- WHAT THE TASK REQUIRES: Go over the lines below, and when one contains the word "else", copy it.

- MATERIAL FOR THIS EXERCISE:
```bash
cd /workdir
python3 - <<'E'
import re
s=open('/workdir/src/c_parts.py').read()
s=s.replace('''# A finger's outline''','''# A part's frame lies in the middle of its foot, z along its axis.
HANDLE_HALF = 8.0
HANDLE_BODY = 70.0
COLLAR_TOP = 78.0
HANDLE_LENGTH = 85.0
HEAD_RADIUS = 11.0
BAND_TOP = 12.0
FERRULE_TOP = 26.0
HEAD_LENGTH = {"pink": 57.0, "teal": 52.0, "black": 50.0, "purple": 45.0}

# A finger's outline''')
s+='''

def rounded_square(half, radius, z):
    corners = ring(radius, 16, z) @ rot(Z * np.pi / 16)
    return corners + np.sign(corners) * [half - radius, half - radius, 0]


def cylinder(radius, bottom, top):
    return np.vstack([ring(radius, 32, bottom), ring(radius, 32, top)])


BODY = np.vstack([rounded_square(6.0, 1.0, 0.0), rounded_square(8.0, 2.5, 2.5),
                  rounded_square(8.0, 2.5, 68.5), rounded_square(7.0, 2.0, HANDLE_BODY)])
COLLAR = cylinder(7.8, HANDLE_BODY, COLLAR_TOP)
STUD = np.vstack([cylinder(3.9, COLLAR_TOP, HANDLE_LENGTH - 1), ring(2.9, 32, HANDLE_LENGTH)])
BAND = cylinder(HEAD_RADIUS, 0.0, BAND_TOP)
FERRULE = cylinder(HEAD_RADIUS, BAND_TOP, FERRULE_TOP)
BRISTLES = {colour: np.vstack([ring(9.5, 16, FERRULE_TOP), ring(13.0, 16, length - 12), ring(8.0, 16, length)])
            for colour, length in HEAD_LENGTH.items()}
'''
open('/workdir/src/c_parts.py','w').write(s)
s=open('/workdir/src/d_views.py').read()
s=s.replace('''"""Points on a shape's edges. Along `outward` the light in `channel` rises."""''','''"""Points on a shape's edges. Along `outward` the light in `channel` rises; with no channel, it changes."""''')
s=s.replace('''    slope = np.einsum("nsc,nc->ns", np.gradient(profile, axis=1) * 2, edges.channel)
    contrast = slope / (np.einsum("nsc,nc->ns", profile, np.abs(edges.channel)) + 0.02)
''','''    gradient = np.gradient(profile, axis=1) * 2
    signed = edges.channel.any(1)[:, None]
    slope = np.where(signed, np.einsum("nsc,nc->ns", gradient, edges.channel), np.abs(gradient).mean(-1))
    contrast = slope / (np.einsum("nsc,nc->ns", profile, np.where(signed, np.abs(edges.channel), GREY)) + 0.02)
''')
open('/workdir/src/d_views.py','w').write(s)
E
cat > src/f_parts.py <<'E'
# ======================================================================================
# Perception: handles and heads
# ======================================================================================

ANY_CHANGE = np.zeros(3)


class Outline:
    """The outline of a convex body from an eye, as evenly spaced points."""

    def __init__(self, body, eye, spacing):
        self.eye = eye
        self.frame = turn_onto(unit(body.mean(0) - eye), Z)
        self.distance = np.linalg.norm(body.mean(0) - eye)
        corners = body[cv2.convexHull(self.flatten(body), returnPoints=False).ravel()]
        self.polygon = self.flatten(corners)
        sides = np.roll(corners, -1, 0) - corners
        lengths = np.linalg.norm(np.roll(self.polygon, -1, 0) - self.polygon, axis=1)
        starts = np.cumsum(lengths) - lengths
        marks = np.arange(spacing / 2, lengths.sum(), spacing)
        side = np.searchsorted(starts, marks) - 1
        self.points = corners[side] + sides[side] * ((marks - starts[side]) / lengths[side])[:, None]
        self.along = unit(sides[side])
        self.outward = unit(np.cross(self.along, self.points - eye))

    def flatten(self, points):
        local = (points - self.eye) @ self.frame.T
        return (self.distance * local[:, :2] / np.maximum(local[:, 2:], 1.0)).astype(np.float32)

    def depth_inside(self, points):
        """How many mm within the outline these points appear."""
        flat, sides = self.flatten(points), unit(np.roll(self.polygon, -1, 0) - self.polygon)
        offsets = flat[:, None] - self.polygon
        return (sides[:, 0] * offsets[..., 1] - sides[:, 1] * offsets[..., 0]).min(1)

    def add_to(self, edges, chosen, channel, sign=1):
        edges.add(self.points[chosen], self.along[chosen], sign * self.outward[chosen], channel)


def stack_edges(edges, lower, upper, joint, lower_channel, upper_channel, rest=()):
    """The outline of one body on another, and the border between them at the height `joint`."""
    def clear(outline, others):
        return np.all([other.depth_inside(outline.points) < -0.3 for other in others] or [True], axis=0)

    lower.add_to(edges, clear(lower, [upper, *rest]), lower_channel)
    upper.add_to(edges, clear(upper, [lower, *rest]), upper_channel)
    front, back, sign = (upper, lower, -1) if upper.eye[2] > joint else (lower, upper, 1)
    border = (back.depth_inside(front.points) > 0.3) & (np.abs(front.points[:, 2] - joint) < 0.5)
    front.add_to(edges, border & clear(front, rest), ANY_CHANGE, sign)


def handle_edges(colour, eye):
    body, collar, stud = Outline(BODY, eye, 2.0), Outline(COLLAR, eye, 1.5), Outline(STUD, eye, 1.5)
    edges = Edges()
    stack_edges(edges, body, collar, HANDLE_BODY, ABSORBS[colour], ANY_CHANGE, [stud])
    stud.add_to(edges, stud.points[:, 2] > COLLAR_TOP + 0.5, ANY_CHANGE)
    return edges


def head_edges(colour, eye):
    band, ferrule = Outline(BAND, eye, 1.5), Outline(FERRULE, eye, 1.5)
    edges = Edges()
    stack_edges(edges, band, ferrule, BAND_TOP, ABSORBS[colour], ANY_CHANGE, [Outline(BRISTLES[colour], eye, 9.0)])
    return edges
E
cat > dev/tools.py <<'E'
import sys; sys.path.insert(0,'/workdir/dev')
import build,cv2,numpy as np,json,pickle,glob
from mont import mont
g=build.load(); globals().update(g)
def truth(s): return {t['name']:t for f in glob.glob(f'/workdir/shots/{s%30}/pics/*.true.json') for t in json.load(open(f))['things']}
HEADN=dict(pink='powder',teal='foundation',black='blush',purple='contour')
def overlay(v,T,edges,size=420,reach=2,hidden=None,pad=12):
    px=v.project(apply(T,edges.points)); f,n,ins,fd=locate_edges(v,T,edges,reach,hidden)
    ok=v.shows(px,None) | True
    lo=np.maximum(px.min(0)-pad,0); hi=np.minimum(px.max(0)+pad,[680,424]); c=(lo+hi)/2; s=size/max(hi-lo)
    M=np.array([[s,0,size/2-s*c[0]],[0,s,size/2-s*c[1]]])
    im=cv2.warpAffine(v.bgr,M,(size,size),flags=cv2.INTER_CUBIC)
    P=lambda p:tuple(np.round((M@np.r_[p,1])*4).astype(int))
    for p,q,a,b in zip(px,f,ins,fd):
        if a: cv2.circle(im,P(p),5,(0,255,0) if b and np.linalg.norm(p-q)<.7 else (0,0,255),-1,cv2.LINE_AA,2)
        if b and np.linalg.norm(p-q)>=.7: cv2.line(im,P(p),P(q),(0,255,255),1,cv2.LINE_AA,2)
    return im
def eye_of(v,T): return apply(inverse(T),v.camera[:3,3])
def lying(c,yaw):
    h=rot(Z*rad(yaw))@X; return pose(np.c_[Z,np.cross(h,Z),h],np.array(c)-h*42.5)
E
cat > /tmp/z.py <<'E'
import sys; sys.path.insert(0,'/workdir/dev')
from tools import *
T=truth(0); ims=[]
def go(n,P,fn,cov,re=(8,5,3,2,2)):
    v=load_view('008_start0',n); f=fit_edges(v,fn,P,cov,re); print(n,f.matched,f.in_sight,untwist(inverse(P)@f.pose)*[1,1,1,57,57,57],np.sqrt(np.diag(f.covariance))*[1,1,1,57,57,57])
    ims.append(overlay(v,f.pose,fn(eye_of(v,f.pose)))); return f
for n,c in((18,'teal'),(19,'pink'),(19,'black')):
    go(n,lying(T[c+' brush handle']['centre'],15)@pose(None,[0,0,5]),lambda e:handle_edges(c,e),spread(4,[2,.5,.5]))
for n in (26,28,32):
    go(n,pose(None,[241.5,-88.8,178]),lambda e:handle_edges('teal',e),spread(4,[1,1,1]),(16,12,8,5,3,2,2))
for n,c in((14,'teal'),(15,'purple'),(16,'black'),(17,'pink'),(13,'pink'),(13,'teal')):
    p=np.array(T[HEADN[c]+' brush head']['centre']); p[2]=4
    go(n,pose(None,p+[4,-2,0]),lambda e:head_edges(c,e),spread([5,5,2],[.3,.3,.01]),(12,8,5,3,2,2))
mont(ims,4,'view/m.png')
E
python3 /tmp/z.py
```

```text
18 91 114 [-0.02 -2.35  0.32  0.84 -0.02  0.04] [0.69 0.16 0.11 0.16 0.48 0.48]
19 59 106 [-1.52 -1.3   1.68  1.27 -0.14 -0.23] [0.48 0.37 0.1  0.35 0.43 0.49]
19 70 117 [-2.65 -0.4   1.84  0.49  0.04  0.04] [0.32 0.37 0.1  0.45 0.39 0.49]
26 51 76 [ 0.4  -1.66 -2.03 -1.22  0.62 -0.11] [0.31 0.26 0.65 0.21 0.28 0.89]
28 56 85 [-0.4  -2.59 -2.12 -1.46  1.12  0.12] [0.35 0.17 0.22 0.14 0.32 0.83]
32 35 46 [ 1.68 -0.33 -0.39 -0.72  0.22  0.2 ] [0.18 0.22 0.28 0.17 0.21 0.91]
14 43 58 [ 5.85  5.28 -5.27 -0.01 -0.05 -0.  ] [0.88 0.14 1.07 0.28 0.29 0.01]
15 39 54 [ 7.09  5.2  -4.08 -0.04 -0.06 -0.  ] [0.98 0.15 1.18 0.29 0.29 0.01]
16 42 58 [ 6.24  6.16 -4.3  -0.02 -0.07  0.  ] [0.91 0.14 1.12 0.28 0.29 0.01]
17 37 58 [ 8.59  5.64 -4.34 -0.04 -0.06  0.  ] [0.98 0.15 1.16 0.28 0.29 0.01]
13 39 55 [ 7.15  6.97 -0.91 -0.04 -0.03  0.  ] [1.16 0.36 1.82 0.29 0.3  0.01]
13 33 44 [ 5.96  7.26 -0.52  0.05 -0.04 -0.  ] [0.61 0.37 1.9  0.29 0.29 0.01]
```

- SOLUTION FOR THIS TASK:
    front, back, sign = (upper, lower, -1) if upper.eye[2] > joint else (lower, upper, 1)
        if a: cv2.circle(im,P(p),5,(0,255,0) if b and np.linalg.norm(p-q)<.7 else (0,0,255),-1,cv2.LINE_AA,2)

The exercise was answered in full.